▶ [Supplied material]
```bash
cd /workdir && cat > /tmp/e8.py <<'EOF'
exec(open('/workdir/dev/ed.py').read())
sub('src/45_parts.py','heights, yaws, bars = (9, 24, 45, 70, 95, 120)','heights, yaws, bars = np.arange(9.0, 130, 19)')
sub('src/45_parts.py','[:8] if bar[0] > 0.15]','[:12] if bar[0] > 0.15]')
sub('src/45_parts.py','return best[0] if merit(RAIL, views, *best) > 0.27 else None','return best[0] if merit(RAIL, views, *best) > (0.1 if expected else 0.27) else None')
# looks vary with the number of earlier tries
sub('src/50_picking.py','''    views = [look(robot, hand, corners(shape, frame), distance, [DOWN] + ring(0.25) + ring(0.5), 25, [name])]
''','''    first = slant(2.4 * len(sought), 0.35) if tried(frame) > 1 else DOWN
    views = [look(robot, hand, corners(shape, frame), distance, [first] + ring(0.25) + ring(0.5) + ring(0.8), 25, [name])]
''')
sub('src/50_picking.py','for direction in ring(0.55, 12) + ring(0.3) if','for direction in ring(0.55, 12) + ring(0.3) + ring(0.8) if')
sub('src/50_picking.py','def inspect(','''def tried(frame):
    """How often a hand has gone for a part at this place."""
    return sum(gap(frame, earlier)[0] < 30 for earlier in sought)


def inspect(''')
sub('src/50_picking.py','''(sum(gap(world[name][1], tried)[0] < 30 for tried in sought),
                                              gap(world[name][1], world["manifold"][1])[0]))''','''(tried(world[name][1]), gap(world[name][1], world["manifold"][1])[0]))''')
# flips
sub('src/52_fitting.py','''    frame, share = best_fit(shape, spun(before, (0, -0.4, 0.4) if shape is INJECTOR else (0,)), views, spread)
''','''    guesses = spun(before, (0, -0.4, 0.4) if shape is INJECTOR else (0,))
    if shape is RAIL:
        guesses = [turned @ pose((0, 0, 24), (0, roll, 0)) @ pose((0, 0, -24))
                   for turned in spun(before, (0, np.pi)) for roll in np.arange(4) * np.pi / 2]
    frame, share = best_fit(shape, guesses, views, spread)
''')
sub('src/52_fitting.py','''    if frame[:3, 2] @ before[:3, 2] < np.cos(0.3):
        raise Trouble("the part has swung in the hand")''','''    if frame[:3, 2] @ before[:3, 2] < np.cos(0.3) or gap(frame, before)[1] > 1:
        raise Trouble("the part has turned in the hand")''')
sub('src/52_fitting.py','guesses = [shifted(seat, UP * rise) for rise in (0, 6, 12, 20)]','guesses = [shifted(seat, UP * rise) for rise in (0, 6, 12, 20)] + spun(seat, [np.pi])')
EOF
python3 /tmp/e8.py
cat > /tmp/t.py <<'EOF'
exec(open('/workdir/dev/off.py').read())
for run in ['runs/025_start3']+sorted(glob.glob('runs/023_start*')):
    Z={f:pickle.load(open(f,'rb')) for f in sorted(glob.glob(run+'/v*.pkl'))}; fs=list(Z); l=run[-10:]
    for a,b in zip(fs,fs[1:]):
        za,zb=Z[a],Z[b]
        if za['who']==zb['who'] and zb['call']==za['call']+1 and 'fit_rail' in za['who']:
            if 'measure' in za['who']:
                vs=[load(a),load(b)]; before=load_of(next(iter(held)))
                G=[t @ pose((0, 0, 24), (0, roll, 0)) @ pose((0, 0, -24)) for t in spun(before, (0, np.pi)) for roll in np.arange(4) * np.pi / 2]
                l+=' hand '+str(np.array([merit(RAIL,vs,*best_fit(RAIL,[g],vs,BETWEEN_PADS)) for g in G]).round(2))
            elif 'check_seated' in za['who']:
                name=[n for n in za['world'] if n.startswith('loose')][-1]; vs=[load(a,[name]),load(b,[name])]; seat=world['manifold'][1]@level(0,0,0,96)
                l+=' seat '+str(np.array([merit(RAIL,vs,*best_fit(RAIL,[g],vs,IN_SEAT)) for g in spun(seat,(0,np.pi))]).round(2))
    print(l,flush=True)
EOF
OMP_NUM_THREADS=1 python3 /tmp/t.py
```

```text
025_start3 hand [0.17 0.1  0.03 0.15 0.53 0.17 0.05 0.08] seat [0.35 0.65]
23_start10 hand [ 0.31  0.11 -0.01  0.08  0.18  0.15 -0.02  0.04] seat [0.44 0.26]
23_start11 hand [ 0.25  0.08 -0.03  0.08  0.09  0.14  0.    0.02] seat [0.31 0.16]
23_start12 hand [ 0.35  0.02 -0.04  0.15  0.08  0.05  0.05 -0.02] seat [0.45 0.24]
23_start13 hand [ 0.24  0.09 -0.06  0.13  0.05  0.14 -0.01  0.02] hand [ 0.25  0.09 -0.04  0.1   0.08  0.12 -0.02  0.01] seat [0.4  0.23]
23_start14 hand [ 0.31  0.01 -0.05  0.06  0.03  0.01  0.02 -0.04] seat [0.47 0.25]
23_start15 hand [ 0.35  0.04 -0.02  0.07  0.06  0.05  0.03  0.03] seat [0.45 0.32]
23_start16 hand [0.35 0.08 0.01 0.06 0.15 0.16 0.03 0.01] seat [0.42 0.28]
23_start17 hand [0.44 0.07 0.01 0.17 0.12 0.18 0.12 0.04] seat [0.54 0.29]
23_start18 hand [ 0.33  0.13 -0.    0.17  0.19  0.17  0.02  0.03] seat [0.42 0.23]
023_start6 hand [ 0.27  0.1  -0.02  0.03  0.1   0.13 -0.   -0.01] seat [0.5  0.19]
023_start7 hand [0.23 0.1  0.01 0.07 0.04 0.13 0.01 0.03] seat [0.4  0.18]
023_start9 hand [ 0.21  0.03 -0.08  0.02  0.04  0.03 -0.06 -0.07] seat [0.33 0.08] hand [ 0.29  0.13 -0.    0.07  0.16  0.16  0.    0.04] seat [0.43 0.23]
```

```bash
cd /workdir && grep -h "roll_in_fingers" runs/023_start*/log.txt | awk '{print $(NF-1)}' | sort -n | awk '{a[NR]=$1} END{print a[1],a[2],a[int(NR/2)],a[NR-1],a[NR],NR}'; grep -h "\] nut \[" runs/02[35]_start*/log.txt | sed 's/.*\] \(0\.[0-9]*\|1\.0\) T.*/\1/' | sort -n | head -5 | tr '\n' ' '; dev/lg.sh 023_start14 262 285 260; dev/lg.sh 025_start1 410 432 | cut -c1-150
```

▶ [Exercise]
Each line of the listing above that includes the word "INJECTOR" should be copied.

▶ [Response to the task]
sub('src/52_fitting.py','''    frame, share = best_fit(shape, spun(before, (0, -0.4, 0.4) if shape is INJECTOR else (0,)), views, spread)
''','''    guesses = spun(before, (0, -0.4, 0.4) if shape is INJECTOR else (0,))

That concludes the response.